= Nachman Blumental =

Polish and Israeli historian (1902–1983)

Nachman Blumental (נחמן בלומנטל; born 1902 in Borszczów, died 8 November 1983 in Tel Aviv) was a Polish-Jewish and Israeli historian who served as the head of the Jewish Historical Institute in Warsaw between 1947 and 1949.

Blumental studied literature at the University of Warsaw, where he received a master's degree with a thesis called “On Metaphor.” He is reputed to have known nearly a dozen languages, including Hebrew, Yiddish, French, Polish, and Ukrainian. After graduating college he worked as a teacher in Lublin. His essays and literary criticism appeared before the Second World War in Yiddish newspapers and magazines in Poland, including Literarishe Bleter, Vokhnblat, Arbeter-tsaytung, and Foroys in Warsaw; Lubliner Togblat in Lublin; and Dos naye lebn in Łódź. He translated an abridged version of the novel The Peasants (Chłopi) by Nobel laureate Władysław Stanisław Reymont into Yiddish.

During the German occupation of Poland, Blumental was able to escape to the Soviet Union and survived the Holocaust. His first wife Maria and son Ariel, who had stayed in Poland, tried to pass as Catholics but were betrayed to the Nazis and murdered in 1943.

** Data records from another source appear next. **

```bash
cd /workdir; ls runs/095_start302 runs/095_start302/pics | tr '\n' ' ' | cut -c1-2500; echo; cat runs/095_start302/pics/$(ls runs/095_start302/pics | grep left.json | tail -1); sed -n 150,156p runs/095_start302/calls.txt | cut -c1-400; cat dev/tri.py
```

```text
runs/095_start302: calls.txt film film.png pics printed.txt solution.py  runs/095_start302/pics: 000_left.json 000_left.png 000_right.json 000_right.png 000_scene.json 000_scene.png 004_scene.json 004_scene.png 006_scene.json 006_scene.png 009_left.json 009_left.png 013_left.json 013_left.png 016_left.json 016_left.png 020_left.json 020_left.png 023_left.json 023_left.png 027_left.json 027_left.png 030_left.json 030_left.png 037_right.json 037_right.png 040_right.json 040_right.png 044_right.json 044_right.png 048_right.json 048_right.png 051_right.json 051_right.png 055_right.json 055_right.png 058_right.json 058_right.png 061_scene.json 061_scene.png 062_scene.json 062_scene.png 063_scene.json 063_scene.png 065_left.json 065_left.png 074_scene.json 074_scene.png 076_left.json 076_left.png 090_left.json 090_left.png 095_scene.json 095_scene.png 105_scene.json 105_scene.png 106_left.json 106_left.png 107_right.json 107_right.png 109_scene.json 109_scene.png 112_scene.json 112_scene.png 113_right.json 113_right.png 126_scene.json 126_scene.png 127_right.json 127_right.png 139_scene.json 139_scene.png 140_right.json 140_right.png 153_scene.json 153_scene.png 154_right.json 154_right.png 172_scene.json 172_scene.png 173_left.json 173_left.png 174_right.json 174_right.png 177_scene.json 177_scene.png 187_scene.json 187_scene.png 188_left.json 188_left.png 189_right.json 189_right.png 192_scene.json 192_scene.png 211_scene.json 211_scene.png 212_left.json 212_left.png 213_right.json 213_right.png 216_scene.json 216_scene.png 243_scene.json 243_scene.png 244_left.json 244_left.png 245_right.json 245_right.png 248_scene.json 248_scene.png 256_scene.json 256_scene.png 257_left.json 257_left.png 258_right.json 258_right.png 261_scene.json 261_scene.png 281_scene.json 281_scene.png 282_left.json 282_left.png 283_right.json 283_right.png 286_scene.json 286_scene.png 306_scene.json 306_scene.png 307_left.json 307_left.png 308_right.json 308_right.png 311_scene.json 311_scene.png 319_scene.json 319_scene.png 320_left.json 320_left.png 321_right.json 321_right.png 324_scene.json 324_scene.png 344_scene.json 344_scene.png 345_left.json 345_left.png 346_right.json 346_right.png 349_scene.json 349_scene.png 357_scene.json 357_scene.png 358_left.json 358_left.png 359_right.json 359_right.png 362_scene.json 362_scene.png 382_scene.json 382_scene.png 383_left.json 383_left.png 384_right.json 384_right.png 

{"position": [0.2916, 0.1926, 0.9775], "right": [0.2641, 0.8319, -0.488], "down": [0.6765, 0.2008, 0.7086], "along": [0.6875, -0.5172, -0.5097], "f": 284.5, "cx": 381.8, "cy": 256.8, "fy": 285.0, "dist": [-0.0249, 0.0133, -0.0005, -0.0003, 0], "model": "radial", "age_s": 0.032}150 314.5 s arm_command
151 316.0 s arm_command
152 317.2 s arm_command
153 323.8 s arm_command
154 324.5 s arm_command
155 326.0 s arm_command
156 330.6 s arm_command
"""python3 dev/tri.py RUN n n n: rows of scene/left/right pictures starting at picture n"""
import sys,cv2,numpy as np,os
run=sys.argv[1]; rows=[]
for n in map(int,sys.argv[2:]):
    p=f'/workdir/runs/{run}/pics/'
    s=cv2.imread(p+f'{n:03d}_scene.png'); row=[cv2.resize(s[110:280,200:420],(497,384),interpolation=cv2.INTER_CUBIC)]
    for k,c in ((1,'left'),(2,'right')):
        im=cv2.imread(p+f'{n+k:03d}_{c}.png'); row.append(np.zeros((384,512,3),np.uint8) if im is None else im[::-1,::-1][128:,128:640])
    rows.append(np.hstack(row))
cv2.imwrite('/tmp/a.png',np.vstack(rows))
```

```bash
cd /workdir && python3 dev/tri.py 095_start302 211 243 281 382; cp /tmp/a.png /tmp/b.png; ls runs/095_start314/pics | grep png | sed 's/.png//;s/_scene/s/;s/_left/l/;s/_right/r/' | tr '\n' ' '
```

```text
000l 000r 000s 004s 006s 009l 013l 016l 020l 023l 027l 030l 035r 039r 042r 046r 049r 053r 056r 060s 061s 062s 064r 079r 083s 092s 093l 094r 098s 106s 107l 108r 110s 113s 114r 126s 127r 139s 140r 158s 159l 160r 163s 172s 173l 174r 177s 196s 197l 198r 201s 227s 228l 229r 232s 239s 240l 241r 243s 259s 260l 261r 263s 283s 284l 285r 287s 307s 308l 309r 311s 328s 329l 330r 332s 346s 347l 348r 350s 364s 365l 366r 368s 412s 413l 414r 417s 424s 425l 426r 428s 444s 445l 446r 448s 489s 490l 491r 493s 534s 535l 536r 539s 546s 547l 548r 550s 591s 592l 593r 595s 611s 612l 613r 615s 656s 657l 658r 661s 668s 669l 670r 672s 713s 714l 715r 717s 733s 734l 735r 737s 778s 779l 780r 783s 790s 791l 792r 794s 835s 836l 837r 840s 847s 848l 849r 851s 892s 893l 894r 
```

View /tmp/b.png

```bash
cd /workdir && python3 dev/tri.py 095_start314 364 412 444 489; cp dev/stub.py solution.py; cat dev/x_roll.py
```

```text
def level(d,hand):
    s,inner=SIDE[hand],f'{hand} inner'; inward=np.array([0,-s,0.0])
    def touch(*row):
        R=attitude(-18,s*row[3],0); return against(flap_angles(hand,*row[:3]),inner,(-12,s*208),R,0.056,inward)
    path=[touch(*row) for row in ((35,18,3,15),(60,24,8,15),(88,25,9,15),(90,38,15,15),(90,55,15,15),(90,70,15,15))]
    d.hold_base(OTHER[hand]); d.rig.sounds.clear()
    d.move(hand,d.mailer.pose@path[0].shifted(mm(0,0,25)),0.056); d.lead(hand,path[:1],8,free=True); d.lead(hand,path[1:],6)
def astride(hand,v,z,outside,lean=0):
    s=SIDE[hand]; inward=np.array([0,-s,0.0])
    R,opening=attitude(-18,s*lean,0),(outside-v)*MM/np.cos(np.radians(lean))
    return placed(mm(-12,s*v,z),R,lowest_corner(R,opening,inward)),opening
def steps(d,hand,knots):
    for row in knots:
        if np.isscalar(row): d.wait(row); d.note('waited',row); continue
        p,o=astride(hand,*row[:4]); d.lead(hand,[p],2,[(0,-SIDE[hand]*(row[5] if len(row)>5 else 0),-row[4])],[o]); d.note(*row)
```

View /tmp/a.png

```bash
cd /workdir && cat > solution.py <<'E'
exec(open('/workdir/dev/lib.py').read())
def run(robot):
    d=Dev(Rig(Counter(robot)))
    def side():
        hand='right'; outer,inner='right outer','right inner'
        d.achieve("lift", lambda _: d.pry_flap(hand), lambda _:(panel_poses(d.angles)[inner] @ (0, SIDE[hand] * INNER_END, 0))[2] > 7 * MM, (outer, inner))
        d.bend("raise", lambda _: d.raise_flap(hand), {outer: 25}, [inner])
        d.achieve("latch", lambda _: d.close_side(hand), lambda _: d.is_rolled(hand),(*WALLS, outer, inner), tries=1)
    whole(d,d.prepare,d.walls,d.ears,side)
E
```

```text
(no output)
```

In 1944 Blumental returned to Poland, where he, along with an assortment of historians, ethnographers and linguists, established the Central Jewish Historical Commission. They transcribed 3,000 survivor testimonies between 1944 and 1947, scavenged for Nazi paperwork in abandoned Gestapo offices and meticulously preserved documentary fragments of day-to-day ghetto life. The Central Jewish Historical Commission was reorganized into the Jewish Historical Institute in 1947, and Blumental became its first director. In the late 1940s, Blumental also attended three war-crime tribunals as an expert witness, including the trial of Rudolf Höss, the Auschwitz camp commandant.

Blumental is notable for the documentation and description of the systemic doublespeak and euphemisms that the Nazis employed to obscure the mechanics of mass murder, such as "evacuation" and "exit" for operations that typically resulted in death of the "evacuated." He envisioned the compilation of a dictionary of Nazi words that would reverse-engineer the language and reveal the real meaning behind the many euphemisms. In 1947, he published Slowa niewinne (Innocent Words), covering letters A through I, the first of what he envisioned to be two volumes of his dictionary. Coincidentally, that same year, another survivor philologist, Viktor Klemperer, published Language of the Third Reich, a similar enterprise dissecting Nazi usage. Blumental never completed his second volume, but his papers show how the project metastasized over time, especially as he gained access to fresh source material from newly opened Nazi archives.

In 1950, Nachman Blumental immigrated to Israel, where he remarried and devoted the rest of his life to Holocaust research. In February 2019, his son Miron Blumental donated 30 boxes of his father's personal papers, composed of over 200,000 documents, to the YIVO Institute for Jewish Research in New York. According to YIVO's director, Jonathan Brent, it is “one of the last great remaining archives of the Holocaust.”